Un couple de clients avait empilé du bois fraîchement coupé contre le mur nord de leur maison (toujours à l’ombre, jamais de soleil). Six mois après, des champignons blancs partout sur les bûches. Ils ont paniqué en pensant à la mérule. J’ai inspecté : c’étaient des pleurotes (champignons comestibles d’ailleurs). Le bois était encore à 35-40% d’humidité. On a déplacé le tas en plein soleil, sur palettes, protégé par une bâche ouverte sur les côtés. Huit mois après, le bois était sec (18% d’humidité), plus aucun champignon. Ils ont pu le brûler sans souci.

Les dangers réels pour votre maison
La mérule sur bois de chauffage n’est jamais qu’un problème localisé. C’est un cheval de Troie qui introduit un ennemi dévastateur au cœur de votre maison. Les dégâts peuvent être catastrophiques si vous n’agissez pas immédiatement.
Contamination rapide de la structure
Une fois que vous rentrez du bois contaminé, les spores se dispersent partout dans la pièce : sur les murs, le plafond, le sol, les meubles. Chaque manipulation de bûche libère des milliers de spores invisibles qui voyagent sur plusieurs mètres. Elles se déposent, restent en dormance, et attendent l’humidité pour germer.
Si votre cave, garage, buanderie ou cellier présente la moindre humidité supérieure à 18-20% (remontée capillaire, fuite, condensation, mur humide), les spores germent en 48-72h. Le mycélium se développe d’abord invisiblement à l’intérieur du bois (lambris, plinthes, poutre) pendant 2-4 semaines. Quand vous voyez les premiers filaments blancs apparaître, c’est que le champignon est déjà bien installé.
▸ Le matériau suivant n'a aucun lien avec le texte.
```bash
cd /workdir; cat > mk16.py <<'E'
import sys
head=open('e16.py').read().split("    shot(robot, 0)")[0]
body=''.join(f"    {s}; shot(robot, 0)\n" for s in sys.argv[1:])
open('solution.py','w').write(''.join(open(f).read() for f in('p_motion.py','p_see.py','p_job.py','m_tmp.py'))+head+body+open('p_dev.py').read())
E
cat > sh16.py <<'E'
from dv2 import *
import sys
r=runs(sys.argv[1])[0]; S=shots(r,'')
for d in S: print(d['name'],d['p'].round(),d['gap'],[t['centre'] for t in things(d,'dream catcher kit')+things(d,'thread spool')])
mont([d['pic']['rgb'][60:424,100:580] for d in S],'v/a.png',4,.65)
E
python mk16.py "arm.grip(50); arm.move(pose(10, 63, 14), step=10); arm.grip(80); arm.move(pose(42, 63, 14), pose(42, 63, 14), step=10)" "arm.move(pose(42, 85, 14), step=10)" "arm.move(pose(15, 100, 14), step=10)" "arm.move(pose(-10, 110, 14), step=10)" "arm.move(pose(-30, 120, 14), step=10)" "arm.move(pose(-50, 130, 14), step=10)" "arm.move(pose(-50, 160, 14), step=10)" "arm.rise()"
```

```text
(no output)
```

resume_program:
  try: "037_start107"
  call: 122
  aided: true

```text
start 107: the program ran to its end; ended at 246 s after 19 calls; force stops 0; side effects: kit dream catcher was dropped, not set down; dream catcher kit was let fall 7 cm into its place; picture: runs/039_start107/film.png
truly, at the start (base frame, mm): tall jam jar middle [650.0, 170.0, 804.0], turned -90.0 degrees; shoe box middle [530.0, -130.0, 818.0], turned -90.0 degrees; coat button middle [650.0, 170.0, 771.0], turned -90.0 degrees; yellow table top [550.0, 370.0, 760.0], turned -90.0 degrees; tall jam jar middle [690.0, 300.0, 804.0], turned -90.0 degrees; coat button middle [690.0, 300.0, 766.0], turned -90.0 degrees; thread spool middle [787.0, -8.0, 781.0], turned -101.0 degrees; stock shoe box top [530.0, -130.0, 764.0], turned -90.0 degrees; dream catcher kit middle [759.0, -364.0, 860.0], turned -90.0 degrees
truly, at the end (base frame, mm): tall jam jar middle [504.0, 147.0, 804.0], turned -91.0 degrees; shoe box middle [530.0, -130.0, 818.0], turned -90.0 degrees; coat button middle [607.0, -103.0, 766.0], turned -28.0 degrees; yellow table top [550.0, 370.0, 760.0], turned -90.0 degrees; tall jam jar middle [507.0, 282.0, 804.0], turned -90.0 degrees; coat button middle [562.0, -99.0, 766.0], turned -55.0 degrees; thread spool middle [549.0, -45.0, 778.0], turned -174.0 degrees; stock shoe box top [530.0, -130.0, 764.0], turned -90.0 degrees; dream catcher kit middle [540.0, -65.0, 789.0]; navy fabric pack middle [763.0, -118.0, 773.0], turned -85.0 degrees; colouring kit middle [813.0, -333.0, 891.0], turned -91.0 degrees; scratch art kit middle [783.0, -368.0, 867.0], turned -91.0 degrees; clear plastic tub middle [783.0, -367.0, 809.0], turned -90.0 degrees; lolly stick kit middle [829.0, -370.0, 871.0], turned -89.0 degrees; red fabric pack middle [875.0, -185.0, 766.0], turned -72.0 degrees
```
Les rhizomorphes de la mérule traversent les matériaux non organiques (béton, brique, enduit) pour trouver du bois frais. Ils progressent de 1 à 4mm par jour selon les conditions. En 6 mois, un rhizomorphe peut parcourir 50 à 70cm et atteindre une poutre porteuse qui se trouvait à distance. La mérule colonise alors cette poutre de l’intérieur sans signe visible extérieur pendant des mois.
Dégradation structurelle irréversible
La mérule détruit la cellulose qui donne au bois sa résistance mécanique. Une poutre de chêne qui supportait 2 tonnes perd 70-80% de sa capacité de charge en 12-18 mois. Le bois devient cassant, friable, et finit par céder. Dans les cas extrêmes, des planchers s’effondrent, des charpentes s’affaissent, des escaliers se brisent.
Les réparations structurelles coûtent 15 000 à 60 000€ selon l’étendue des dégâts. Remplacement de poutrelles, renfort de charpente, reconstruction de planchers, tout doit passer. Les travaux durent souvent plusieurs semaines, la maison est inhabitable pendant l’intervention. Certaines maisons anciennes avec charpente entière contaminée sont déclarées inhabitables et nécessitent des travaux pharaoniques.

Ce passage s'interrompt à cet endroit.